Printed on: Thursday, March 11, 2010
Digital Signage: A Need for Standardization, and Industry Trends
by Gail Chiasson
Apr 10, 2008
Digital signage has been around for about 10 years, and with the digital industry's burgeoning growth, it has gained maturity and become more organized and professional.

The one thing now needed is standardization, and David Haynes, director of sales for Canada, Broadsign International, Montreal, and Ed Voltan, president, Catalyst Media Group, Toronto, were among those calling for standardization and a common currency for audience metrics at the jadn.TV conference Apr.8/08 in Montreal.

"A common currency for audience metrics is the number one issue for making digital more profitable," said Voltan. "We must quantify and qualify our audience. Counting the number of screens won't cut it. Right now, metrics are all over the map. Plus, the terminology of operations is often misunderstood or misrepresented. Canadian Outdoor Measurement Bureau figures are based on static screens, but advertisers, media planners and buyers want to know how often their ads in a loop are seen. We have to develop a formula."

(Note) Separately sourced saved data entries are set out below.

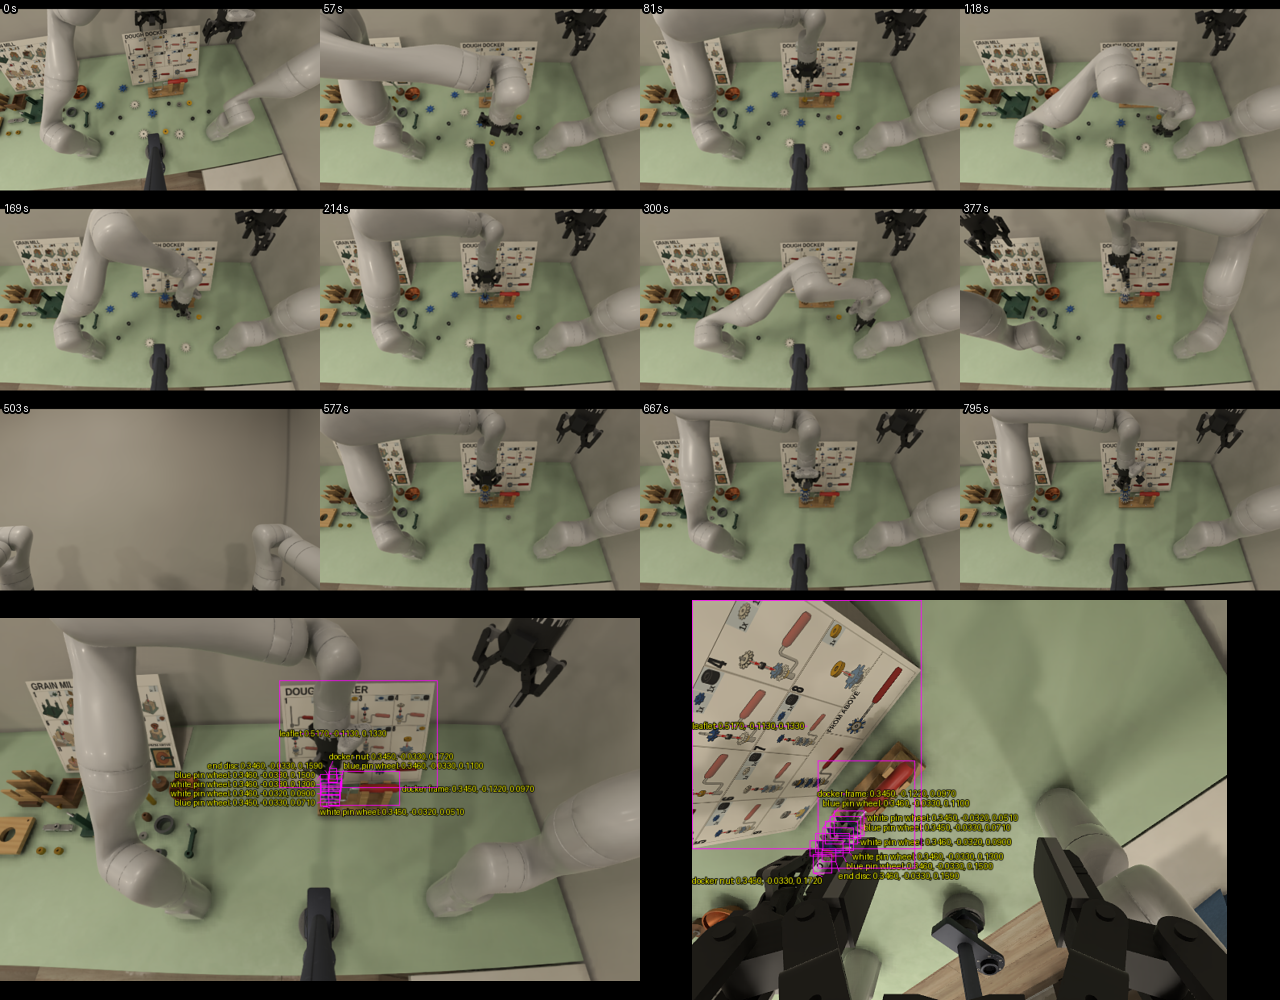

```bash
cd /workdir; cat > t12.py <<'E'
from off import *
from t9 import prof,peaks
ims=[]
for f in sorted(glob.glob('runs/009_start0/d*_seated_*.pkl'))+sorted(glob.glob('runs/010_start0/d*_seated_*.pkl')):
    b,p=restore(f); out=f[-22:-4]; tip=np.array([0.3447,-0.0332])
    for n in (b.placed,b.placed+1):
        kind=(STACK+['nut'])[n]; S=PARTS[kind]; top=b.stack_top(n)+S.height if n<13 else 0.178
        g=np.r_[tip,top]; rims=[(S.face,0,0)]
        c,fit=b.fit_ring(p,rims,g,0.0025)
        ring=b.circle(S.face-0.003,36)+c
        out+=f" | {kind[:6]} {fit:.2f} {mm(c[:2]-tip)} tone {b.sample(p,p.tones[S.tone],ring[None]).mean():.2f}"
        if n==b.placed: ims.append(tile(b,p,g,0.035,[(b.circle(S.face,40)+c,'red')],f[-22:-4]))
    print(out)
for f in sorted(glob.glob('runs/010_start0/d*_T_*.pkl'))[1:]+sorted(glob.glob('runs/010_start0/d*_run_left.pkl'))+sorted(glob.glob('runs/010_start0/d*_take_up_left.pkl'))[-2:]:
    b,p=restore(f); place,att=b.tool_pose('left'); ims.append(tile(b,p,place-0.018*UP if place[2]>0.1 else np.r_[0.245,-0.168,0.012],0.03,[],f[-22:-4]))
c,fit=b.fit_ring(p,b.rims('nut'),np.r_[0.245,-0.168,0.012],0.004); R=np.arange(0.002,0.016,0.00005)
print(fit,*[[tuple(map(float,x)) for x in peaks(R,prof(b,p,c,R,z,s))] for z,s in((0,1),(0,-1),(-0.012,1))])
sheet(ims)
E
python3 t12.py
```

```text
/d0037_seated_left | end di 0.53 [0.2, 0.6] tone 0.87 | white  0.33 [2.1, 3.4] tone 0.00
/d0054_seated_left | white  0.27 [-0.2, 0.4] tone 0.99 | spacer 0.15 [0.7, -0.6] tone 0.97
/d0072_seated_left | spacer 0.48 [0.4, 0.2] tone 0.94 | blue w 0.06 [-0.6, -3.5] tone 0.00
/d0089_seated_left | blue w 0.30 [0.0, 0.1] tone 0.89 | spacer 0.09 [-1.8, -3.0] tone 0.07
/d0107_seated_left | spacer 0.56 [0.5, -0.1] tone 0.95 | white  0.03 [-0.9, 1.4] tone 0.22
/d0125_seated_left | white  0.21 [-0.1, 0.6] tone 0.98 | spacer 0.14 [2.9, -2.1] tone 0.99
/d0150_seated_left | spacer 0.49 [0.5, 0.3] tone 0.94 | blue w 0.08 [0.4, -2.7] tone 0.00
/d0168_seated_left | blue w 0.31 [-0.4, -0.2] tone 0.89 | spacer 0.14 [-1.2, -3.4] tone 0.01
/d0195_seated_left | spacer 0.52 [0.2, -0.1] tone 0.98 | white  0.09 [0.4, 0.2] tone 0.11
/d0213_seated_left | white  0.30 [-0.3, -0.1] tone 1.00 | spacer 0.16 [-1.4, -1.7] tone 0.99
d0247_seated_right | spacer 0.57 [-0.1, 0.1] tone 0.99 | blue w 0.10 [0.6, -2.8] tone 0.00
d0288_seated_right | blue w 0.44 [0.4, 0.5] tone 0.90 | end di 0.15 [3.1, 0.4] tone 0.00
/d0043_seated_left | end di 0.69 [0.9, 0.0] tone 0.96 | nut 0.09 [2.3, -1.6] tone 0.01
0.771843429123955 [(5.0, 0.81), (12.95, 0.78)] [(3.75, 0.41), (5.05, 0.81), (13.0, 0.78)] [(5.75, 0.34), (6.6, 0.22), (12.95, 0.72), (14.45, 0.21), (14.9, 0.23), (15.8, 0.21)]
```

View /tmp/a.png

"We need standardized ad shapes, and we need standard rate cards," said Haynes. Once these are formalized, he forecast, media planners and buyers will be putting digital signage in their budgets on a regular basis. Helping this will be the fact panel prices and mounting bracket prices are dropping, which is helping grow the industry.

Just because ad shapes should be standardized that doesn't mean that the screens should be one shape, size or material, however. Adrian Cotterill, president of WeAreON, based in the U.K., said that, rather than the horizontal shapes of screens that prevail in Canada, the European community has moved more and more towards vertical screens.

"Think of them in terms of posters," Cotterill said. "They're in the out-of-home budgets." He spoke of having seen screens in human shapes, screens in L-shapes and as square borders centered by mannequins, as well as screens embedded in concrete.

The most prevalent area of growth in digital signage is in retail. With 75% of all purchasing decisions made in-store, grocery stores are adopting digital signage in great numbers, are as food courts, malls, and in increasing amounts, drugstores. But others mentioned by speakers included:
. medical clincs; ("They're hot," said Haynes.)
. mass merchandisers such as Wal-Mart;
. automobile dealers;
. in taxis ("A major growth area," said Bill Gerba, CEO, Wirespring Technologies, Fort Lauderdale, Florida.)
. gas pump tops;
. vending machines. (A big growth possibility," Gerba said.)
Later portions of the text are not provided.